OBJECTIVES: Rare diseases are often characterized by the challenges they pose for health technology assessments (HTA), especially the lack of understanding of natural history, heterogeneous treatment patterns, small sample sizes, and ambiguity on long-term outcomes and benefits. Against the backdrop of the Ireland government’s upcoming rare disease plan, our objective was to understand the evidence-related challenges faced by manufacturers in the National Centre for Pharmacoeconomics (NCPE) submissions and its implications on reimbursement decisions.

METHODS: We have reviewed published NCPE technical summary documents between 2020 to 2023 from the NCPE website. Identified HTAs were categorized as “orphan” based on the Orphanet classification of group disorders and the European Union definition. Outcomes on review group comments, NCPE recommendation status, health services executive (HSE) decisions, and clinical effectiveness methods were extracted for further statistical analysis. Appraisals with “Assessment Process Complete” status were only included.
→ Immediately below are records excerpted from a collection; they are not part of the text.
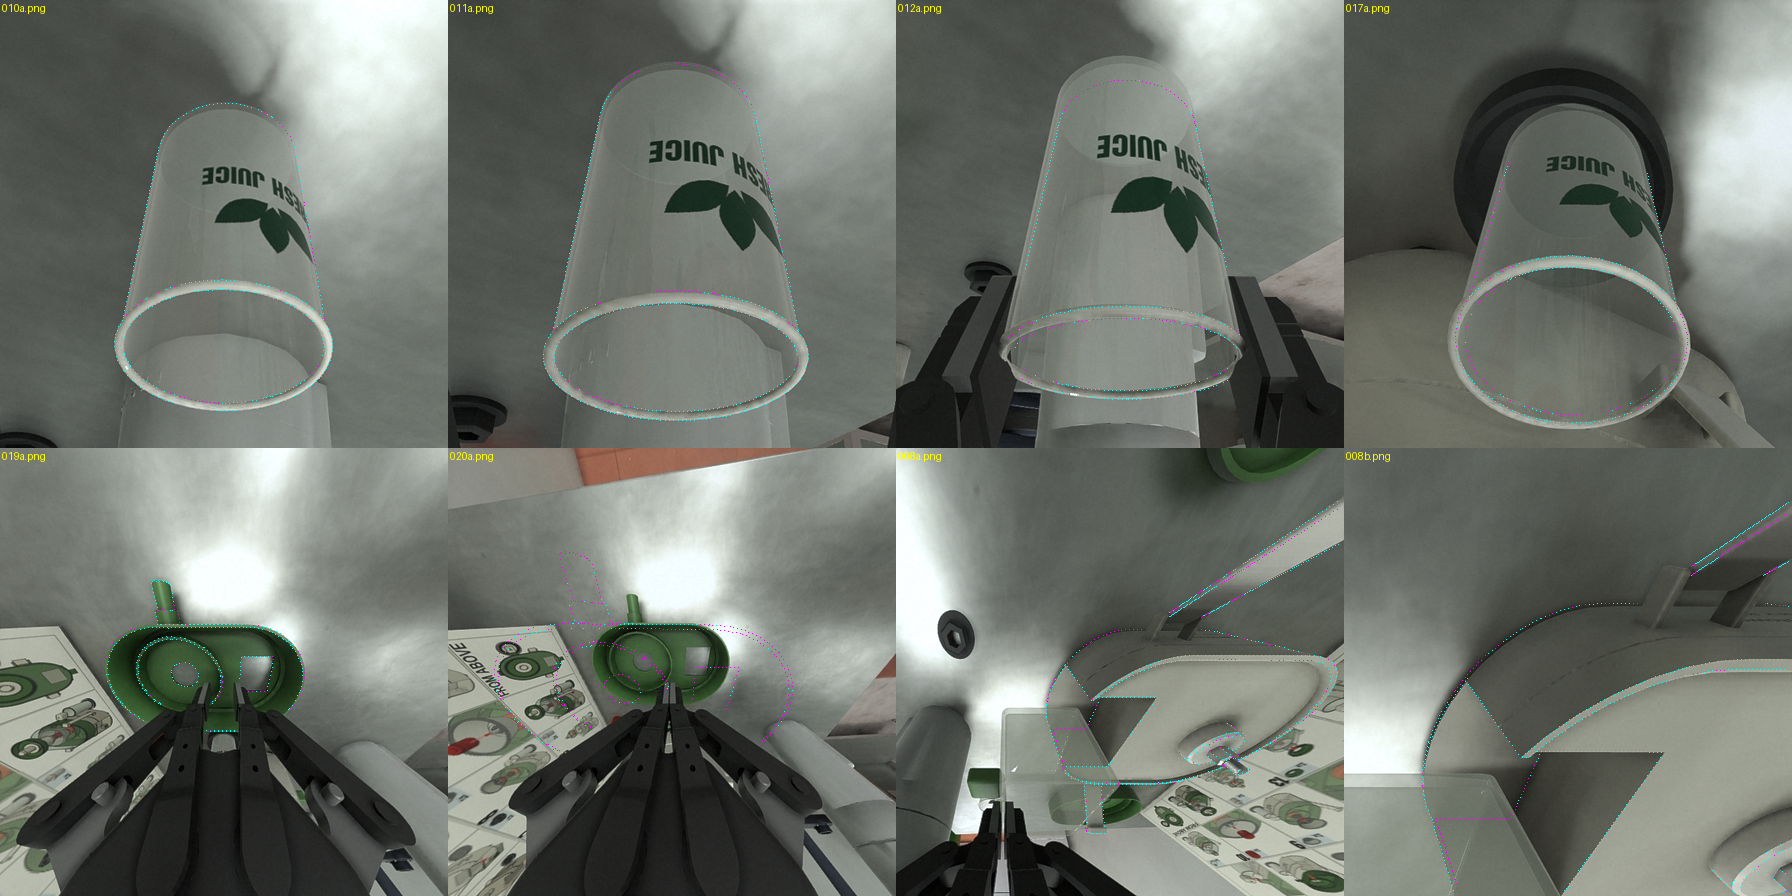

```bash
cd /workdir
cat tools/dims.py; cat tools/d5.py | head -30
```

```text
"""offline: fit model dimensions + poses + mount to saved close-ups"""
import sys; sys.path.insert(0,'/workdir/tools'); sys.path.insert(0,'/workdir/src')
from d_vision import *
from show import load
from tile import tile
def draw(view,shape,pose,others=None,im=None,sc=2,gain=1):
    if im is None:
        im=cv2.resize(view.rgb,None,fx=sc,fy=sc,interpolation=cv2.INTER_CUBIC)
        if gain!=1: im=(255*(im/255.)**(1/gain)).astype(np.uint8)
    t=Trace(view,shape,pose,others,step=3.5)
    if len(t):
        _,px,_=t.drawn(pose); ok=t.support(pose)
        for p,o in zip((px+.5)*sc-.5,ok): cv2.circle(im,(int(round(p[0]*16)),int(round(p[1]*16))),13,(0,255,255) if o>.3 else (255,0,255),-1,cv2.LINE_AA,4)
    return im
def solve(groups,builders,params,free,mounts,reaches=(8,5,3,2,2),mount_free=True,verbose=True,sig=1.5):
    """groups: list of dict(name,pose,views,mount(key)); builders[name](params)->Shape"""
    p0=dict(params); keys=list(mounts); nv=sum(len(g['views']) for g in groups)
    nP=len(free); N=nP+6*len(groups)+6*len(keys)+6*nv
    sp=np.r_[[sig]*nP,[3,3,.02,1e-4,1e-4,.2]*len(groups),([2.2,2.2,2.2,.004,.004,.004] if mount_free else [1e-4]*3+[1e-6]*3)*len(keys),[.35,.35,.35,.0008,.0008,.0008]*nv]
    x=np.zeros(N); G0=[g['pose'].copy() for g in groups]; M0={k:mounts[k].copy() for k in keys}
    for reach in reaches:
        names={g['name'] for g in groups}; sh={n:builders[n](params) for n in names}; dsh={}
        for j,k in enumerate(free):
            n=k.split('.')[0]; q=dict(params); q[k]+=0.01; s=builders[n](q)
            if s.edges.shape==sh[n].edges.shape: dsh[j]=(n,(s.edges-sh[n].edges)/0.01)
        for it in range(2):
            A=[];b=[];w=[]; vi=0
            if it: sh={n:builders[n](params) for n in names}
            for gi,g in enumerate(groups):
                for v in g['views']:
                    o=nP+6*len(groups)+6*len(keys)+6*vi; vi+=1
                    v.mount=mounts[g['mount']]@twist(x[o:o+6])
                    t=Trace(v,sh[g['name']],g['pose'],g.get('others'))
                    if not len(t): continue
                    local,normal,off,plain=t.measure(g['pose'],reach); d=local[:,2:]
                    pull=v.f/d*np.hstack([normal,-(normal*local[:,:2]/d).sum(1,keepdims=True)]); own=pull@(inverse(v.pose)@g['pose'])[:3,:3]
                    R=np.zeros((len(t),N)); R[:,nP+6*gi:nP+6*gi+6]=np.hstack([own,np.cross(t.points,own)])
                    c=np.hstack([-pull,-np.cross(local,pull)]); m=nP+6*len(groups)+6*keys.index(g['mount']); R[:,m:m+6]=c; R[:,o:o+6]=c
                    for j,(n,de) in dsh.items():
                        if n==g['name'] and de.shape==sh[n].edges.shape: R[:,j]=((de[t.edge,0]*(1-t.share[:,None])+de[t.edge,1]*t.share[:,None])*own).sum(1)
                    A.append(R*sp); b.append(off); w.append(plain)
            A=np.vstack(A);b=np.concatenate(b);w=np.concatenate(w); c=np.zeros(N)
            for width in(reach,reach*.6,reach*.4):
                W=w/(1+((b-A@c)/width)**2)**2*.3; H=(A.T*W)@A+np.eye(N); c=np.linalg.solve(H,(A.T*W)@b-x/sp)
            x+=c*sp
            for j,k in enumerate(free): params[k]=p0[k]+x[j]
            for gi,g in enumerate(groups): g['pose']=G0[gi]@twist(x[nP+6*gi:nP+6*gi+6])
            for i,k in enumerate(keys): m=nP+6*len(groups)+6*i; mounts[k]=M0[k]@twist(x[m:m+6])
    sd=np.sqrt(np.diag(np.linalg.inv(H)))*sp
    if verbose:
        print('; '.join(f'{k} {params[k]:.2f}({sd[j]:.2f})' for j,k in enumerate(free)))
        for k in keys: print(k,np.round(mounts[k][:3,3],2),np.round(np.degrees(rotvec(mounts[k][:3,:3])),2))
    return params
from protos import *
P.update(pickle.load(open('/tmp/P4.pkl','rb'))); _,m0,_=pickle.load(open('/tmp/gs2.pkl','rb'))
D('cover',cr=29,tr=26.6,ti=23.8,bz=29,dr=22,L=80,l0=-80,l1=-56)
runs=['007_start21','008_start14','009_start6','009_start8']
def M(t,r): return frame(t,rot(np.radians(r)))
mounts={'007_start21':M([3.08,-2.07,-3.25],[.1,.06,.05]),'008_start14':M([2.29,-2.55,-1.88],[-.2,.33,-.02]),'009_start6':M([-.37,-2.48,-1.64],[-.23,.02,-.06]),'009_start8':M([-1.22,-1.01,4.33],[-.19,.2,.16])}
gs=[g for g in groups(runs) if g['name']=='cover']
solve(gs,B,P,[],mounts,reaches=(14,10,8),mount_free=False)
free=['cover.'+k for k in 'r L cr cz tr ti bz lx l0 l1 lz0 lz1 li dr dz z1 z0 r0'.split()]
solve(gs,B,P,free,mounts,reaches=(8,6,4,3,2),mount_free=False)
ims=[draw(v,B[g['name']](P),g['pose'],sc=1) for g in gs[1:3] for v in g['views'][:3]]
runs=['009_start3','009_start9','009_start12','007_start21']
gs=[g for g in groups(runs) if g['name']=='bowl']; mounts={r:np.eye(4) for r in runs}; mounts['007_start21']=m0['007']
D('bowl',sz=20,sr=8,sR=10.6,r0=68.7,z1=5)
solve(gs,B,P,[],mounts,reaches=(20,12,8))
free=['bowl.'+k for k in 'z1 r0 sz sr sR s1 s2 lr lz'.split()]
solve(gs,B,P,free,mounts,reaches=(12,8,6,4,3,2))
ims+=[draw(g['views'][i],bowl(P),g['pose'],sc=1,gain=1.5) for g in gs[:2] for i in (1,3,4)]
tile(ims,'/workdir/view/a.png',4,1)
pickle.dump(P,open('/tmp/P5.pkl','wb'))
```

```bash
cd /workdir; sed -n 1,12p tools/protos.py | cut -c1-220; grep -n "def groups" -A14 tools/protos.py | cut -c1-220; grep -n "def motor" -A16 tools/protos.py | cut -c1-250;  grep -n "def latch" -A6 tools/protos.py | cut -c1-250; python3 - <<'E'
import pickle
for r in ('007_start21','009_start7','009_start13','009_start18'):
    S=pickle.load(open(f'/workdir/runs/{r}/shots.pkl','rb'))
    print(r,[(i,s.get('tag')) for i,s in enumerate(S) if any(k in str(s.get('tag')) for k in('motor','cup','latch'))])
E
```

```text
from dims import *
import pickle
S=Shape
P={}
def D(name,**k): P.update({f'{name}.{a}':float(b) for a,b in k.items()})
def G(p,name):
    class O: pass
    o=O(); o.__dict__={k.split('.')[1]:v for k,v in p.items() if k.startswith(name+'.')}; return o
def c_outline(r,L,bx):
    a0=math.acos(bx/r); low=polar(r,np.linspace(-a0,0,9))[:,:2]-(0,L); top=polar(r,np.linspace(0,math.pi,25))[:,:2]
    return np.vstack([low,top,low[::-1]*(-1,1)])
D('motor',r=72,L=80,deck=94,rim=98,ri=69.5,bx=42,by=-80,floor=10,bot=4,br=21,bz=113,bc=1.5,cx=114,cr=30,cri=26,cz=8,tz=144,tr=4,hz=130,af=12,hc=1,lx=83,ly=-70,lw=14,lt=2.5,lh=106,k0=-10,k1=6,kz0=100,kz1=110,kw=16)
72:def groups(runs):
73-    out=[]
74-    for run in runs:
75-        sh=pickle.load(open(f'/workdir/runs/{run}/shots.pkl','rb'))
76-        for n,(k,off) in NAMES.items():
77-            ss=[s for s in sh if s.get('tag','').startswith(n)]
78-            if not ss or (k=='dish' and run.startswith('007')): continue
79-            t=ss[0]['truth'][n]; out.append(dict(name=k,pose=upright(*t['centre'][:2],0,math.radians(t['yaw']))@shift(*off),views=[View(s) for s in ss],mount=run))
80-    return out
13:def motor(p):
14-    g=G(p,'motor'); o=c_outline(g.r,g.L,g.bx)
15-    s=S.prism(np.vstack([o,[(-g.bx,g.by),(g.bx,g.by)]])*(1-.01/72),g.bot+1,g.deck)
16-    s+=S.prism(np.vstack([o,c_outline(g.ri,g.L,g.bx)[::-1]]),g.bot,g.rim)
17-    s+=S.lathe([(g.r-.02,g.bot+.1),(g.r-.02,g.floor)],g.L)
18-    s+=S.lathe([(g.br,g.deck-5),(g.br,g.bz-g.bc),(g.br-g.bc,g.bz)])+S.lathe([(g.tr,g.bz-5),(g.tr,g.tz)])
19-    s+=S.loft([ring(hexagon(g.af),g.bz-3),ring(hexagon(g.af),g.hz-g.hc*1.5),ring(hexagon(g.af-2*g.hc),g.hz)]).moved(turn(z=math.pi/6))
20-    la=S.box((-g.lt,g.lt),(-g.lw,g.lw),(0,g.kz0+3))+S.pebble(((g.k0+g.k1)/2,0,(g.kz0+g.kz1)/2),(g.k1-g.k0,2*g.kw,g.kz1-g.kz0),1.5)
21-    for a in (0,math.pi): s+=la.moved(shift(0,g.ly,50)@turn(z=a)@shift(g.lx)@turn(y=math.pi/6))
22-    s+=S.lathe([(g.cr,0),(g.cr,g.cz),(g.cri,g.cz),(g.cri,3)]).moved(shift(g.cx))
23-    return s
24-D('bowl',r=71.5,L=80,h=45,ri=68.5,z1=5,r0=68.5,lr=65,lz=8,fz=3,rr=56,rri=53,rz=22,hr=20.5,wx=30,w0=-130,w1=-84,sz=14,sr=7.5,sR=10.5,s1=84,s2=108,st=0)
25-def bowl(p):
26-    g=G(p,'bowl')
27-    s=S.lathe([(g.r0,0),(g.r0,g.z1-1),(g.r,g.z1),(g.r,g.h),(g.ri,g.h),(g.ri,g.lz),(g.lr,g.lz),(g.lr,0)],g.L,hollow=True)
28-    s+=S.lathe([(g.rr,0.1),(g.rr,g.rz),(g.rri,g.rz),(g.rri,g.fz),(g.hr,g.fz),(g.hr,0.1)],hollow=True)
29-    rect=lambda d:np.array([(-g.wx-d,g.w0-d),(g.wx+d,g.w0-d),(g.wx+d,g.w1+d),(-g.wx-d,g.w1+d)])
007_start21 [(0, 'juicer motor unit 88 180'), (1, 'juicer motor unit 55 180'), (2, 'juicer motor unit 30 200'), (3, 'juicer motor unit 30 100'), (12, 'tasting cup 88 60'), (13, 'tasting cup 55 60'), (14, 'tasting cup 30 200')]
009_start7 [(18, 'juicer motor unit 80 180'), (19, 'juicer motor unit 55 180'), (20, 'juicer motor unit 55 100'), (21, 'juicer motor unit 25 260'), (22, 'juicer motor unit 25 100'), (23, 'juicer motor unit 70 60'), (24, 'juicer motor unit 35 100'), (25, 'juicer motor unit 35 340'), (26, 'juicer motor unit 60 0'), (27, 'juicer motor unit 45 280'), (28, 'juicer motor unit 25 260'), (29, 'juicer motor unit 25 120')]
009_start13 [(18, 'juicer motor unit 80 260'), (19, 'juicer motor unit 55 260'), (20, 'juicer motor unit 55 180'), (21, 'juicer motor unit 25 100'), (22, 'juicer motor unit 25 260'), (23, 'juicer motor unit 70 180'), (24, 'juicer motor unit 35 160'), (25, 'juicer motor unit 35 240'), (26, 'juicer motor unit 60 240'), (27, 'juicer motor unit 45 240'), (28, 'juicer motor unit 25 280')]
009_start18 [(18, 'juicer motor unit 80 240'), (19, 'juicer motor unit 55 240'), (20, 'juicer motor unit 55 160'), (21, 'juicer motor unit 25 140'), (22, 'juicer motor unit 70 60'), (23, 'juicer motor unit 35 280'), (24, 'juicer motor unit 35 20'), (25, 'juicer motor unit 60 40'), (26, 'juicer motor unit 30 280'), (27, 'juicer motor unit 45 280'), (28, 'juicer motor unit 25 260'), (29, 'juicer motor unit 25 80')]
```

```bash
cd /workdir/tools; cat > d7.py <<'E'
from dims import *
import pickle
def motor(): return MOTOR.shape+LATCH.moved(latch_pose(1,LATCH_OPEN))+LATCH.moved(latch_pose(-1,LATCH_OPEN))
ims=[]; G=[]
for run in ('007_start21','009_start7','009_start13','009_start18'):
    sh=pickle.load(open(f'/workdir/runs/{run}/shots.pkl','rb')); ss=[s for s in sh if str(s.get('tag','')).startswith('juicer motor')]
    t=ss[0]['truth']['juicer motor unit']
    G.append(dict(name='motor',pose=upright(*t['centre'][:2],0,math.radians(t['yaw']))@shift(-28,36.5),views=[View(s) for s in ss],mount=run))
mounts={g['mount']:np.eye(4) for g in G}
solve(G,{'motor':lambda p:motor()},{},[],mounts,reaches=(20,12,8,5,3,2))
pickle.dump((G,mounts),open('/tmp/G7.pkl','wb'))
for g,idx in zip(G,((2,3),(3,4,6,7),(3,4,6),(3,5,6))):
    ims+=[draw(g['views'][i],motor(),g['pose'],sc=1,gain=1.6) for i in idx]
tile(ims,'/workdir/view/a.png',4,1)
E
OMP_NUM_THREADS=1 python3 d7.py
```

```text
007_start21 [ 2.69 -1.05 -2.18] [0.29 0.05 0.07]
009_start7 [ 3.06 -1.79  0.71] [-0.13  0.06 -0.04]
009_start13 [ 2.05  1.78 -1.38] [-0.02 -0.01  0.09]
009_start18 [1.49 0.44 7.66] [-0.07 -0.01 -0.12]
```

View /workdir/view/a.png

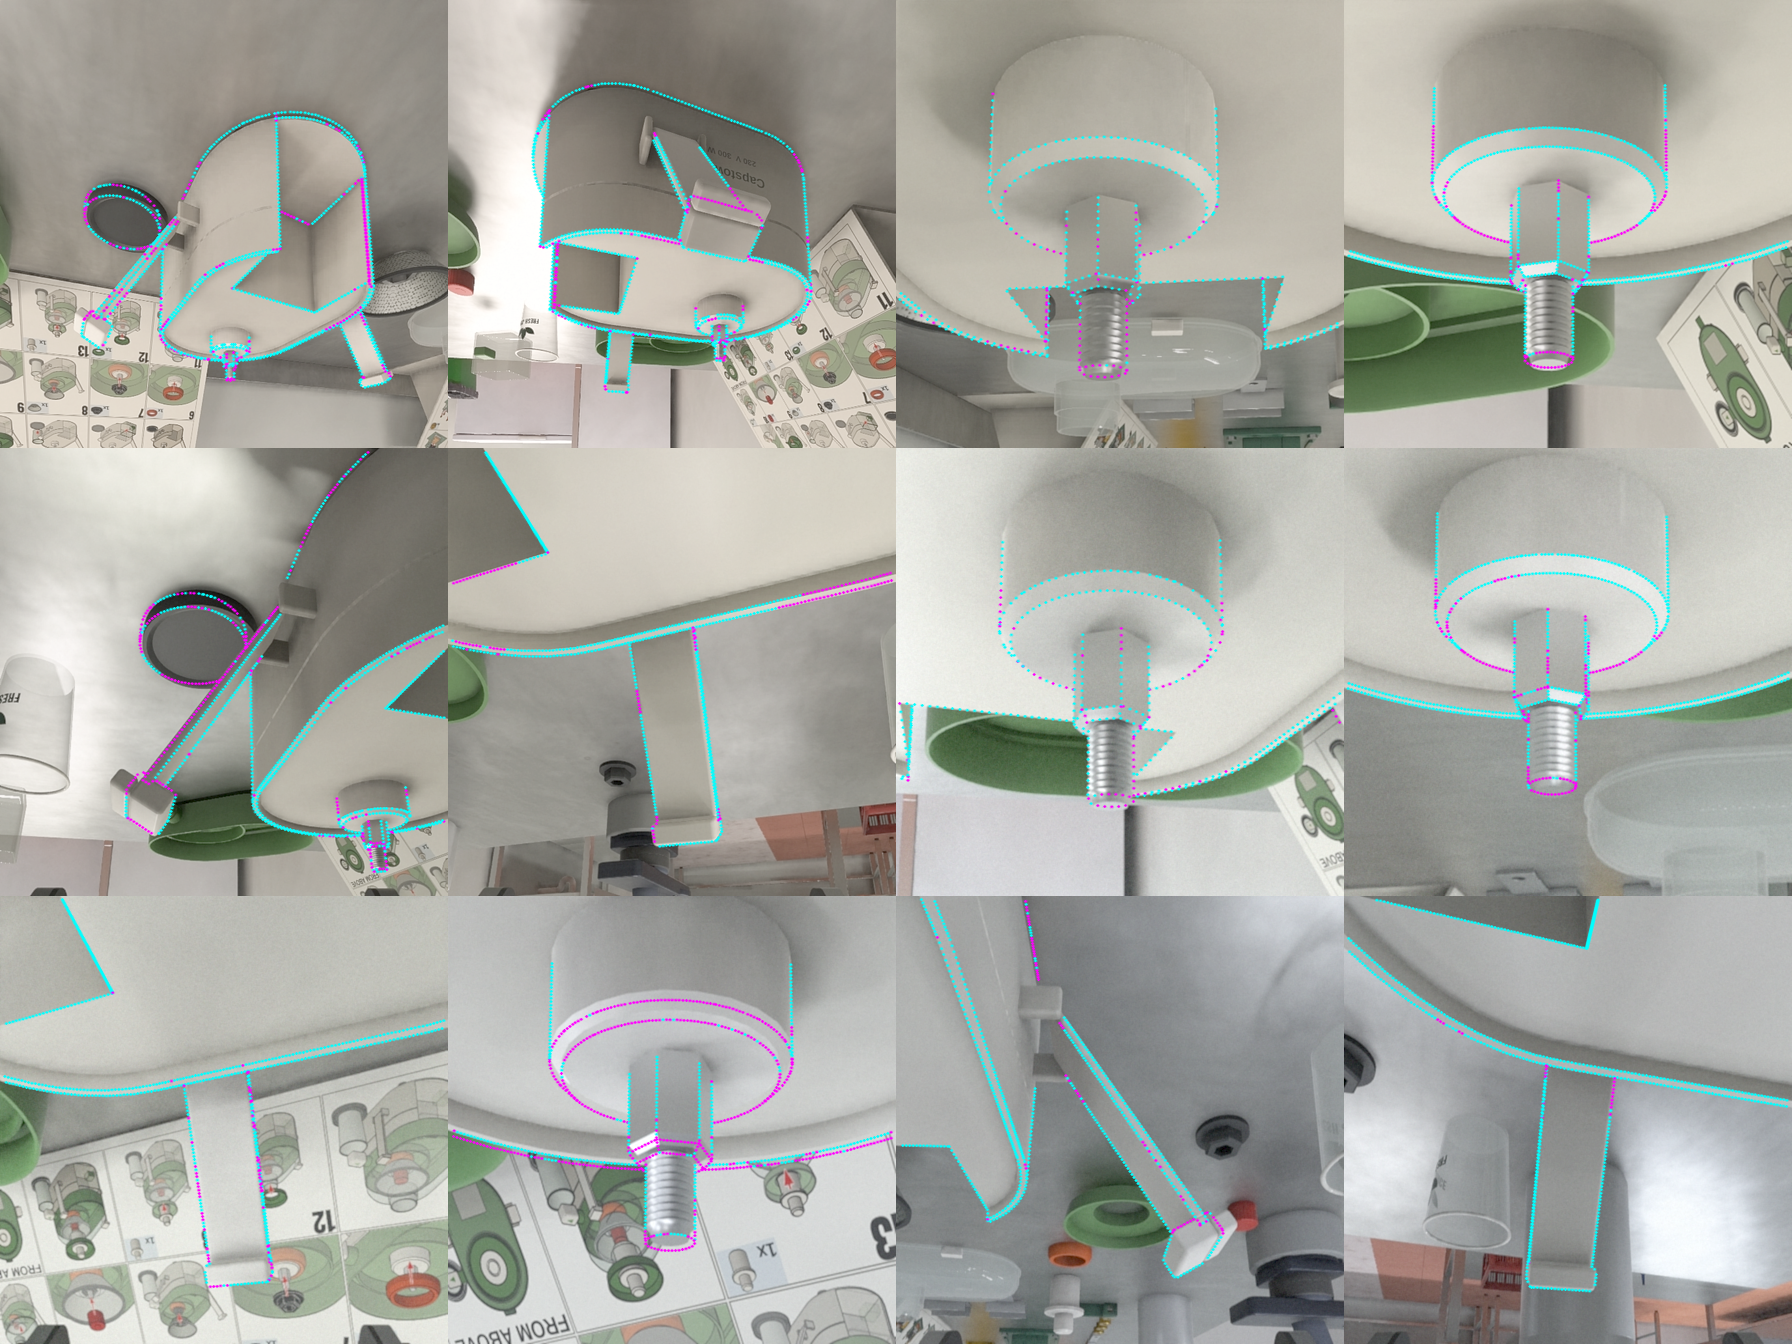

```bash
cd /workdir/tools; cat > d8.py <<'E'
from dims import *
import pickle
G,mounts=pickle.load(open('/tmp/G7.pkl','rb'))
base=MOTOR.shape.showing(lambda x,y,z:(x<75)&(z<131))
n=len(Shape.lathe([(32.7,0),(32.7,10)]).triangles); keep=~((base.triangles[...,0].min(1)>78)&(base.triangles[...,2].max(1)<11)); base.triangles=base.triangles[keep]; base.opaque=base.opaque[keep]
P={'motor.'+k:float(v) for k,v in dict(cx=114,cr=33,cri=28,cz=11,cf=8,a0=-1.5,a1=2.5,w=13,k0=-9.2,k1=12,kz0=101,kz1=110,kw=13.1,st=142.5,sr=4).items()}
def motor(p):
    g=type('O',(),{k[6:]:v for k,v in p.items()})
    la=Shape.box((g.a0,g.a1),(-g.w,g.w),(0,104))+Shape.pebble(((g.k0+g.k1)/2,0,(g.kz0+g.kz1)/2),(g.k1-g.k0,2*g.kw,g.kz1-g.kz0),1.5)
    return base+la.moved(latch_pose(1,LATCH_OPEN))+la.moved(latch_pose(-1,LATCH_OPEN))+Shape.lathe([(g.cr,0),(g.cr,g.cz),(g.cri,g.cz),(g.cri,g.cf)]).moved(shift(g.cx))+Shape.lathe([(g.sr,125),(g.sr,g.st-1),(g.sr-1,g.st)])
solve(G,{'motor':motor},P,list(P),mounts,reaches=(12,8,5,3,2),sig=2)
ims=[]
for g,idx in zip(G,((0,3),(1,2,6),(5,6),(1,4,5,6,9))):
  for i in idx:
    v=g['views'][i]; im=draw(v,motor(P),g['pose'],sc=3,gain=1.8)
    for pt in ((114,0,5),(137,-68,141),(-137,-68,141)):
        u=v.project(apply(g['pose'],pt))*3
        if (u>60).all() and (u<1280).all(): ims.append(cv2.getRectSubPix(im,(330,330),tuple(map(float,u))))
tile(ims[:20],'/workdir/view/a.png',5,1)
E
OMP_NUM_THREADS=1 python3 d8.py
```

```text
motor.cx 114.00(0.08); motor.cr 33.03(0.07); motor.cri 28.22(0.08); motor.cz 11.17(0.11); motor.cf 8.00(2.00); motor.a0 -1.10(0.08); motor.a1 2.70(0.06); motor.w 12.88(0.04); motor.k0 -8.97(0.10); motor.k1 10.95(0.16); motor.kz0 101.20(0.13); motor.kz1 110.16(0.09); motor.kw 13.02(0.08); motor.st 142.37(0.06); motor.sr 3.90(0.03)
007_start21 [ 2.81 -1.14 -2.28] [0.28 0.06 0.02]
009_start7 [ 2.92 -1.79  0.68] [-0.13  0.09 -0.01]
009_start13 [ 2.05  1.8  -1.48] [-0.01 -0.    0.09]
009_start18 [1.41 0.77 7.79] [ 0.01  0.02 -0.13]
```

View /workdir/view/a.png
RESULTS: Fifty-two “orphan” HTAs have been identified in which only 5 drugs had negative NCPE recommendations while the other 47 were recommended conditionally, implying that HSE sanctioned reimbursement following confidential price negotiations. Correlation analysis showed a negative association of -0.27 between HSE and NCPE decision outcomes. Randomized controlled trials (RCTs) were the most popular approach for showing clinical effectiveness (40/47) rather than single-arm trials (7/47). Further, real-world data was used by manufacturers in 7 out of 52 submissions to improve generalizability, sample size issues, and immature data out of which 3 were conditionally approved by NCPE.

CONCLUSIONS: Our findings suggest that the HSE had traded off between unmet needs and innovation against sub-optimal evidence generation by manufacturers, contrary to the NCPE HTA standards. The upcoming national rare disease plan should try to address these aspects more holistically especially regarding the concerns about lack of publicly available HTA grade evidence, lack of patient involvement, generalizability to the Irish population, and long-term benefits.